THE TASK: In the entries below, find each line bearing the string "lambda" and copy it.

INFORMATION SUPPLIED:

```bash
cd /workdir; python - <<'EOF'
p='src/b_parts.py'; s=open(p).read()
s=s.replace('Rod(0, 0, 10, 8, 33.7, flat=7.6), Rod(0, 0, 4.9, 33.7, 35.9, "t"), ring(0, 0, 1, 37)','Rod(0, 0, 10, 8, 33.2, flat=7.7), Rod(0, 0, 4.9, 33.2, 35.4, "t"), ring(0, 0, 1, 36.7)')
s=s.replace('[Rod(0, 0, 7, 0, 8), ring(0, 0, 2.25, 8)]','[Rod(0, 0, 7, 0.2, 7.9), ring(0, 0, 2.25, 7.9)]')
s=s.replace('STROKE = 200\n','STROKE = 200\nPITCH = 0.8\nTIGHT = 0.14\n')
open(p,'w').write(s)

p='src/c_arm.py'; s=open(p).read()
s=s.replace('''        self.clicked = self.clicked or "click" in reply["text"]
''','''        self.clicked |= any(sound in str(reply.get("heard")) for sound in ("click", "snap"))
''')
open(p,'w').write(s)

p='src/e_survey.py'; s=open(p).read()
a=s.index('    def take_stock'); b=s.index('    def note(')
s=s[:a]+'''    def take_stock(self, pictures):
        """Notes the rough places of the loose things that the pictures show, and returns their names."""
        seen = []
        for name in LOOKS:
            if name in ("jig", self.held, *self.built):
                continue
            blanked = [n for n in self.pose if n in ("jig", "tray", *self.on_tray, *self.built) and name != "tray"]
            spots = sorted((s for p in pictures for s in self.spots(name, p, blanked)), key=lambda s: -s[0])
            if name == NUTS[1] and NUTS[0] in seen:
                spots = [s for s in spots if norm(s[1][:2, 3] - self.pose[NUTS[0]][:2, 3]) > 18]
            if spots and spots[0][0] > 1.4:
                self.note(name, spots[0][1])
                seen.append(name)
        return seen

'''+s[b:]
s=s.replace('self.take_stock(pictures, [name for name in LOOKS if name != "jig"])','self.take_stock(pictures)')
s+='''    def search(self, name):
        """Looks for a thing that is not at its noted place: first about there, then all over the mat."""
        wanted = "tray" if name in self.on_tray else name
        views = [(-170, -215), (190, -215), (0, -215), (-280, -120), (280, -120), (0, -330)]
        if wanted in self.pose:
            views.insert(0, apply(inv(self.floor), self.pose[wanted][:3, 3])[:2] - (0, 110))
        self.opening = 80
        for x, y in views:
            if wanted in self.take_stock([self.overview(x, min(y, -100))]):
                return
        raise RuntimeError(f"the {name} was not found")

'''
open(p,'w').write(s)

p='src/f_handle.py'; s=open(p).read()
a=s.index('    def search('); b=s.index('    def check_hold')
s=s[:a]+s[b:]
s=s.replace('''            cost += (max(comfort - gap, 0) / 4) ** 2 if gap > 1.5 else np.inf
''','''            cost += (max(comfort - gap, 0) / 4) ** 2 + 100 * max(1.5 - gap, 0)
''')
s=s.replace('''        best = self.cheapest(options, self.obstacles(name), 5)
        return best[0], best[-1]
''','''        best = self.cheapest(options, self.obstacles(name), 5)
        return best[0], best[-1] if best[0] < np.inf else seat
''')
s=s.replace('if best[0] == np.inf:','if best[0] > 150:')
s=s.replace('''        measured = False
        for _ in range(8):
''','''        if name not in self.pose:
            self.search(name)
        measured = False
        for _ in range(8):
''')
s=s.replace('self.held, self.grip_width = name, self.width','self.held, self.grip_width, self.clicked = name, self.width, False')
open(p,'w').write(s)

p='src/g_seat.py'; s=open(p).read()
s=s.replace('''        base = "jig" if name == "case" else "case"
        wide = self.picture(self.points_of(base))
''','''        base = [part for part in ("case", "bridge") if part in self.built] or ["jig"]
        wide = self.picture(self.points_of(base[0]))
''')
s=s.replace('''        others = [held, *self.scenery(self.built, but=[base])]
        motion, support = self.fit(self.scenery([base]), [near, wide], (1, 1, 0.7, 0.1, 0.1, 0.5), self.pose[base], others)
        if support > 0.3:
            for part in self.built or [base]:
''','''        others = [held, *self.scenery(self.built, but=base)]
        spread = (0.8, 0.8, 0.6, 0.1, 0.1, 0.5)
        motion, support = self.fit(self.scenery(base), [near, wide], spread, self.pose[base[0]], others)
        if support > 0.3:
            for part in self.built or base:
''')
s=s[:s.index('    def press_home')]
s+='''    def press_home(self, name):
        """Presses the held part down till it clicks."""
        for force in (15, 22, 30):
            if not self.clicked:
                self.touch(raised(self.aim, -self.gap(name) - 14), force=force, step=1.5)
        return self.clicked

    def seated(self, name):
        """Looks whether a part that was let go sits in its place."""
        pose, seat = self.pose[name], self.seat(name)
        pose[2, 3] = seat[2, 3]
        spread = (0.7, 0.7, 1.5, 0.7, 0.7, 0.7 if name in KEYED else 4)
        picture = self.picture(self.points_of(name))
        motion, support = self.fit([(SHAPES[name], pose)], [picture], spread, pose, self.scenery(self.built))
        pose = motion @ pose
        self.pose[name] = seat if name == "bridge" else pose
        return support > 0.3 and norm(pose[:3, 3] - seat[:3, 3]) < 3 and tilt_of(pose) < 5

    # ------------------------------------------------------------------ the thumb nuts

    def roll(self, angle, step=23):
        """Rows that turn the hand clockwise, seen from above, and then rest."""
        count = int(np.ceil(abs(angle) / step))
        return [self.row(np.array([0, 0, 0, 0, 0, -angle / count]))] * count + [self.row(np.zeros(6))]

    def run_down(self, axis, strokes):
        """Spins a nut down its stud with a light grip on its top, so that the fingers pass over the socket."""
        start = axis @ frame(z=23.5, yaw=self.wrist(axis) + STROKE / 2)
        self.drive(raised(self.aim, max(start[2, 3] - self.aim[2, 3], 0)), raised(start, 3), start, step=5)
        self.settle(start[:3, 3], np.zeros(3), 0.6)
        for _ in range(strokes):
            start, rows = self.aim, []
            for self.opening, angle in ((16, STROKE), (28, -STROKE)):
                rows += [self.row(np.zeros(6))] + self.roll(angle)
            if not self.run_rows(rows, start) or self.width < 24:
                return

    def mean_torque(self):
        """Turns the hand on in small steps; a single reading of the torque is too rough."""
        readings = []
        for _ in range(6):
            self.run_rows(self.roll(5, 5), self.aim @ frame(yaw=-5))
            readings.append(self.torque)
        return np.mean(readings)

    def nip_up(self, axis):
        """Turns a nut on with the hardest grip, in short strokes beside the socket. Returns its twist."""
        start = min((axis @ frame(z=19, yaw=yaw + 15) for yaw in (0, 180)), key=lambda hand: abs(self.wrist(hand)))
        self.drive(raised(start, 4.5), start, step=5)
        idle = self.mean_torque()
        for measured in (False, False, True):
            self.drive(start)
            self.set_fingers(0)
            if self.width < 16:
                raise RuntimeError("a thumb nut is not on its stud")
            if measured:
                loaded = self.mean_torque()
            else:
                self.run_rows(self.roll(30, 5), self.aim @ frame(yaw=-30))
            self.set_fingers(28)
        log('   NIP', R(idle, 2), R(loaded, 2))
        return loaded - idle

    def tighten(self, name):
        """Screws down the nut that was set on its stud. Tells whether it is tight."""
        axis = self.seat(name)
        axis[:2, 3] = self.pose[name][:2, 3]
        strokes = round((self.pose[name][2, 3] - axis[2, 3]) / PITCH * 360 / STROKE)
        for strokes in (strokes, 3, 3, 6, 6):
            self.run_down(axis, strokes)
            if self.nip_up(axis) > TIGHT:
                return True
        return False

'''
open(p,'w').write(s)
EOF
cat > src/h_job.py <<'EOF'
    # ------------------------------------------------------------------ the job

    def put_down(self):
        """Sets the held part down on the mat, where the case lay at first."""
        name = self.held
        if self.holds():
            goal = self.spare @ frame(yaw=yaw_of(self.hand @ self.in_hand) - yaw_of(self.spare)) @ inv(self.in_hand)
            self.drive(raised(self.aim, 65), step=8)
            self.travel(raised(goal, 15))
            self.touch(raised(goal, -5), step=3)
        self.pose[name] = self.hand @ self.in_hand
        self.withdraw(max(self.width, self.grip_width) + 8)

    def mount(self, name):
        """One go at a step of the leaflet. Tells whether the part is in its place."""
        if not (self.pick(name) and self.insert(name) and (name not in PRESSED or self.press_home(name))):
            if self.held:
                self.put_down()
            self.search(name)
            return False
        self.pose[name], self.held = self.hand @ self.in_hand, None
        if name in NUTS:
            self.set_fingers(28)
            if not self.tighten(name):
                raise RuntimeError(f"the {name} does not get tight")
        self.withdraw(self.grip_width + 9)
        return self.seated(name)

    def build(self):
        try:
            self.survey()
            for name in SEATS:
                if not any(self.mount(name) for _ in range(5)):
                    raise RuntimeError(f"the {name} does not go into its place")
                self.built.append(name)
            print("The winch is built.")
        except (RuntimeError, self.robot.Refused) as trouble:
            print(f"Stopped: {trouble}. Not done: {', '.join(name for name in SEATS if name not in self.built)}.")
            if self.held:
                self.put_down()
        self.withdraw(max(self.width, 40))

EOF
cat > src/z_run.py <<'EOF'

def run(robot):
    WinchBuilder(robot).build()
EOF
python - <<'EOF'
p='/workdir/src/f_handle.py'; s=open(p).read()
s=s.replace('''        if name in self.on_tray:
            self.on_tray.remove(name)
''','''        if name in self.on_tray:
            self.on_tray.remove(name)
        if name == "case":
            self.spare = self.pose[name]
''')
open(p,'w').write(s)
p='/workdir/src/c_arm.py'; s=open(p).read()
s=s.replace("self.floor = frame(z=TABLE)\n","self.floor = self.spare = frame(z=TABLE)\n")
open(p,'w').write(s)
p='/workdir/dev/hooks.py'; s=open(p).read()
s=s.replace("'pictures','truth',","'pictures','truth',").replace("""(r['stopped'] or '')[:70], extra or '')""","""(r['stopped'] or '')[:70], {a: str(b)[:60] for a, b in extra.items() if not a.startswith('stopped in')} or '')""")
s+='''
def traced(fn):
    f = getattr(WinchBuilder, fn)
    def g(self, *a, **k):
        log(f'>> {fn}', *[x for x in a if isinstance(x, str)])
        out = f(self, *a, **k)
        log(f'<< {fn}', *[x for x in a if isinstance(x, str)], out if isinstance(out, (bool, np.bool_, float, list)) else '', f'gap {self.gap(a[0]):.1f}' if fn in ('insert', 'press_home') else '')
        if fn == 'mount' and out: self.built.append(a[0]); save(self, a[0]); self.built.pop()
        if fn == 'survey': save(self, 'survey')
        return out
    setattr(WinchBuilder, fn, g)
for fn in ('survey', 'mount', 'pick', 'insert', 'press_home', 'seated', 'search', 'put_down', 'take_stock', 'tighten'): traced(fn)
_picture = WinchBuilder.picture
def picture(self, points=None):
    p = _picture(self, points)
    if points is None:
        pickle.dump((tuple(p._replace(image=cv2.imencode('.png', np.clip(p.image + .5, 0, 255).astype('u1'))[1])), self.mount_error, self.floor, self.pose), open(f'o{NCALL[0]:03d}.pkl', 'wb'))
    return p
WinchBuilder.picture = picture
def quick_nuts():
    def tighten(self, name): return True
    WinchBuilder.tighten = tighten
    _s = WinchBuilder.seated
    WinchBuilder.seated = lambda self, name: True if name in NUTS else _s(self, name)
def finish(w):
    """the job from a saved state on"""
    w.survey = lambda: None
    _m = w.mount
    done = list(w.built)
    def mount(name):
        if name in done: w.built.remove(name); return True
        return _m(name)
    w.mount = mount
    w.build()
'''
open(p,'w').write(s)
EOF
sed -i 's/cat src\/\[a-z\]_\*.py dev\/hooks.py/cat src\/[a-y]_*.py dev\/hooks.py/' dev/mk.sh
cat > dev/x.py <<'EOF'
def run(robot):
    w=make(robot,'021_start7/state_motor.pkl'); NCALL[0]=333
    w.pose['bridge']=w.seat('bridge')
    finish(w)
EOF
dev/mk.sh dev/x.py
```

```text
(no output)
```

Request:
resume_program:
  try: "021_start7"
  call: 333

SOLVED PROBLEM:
            spots = sorted((s for p in pictures for s in self.spots(name, p, blanked)), key=lambda s: -s[0])
        start = min((axis @ frame(z=19, yaw=yaw + 15) for yaw in (0, 180)), key=lambda hand: abs(self.wrist(hand)))
    WinchBuilder.seated = lambda self, name: True if name in NUTS else _s(self, name)
    w.survey = lambda: None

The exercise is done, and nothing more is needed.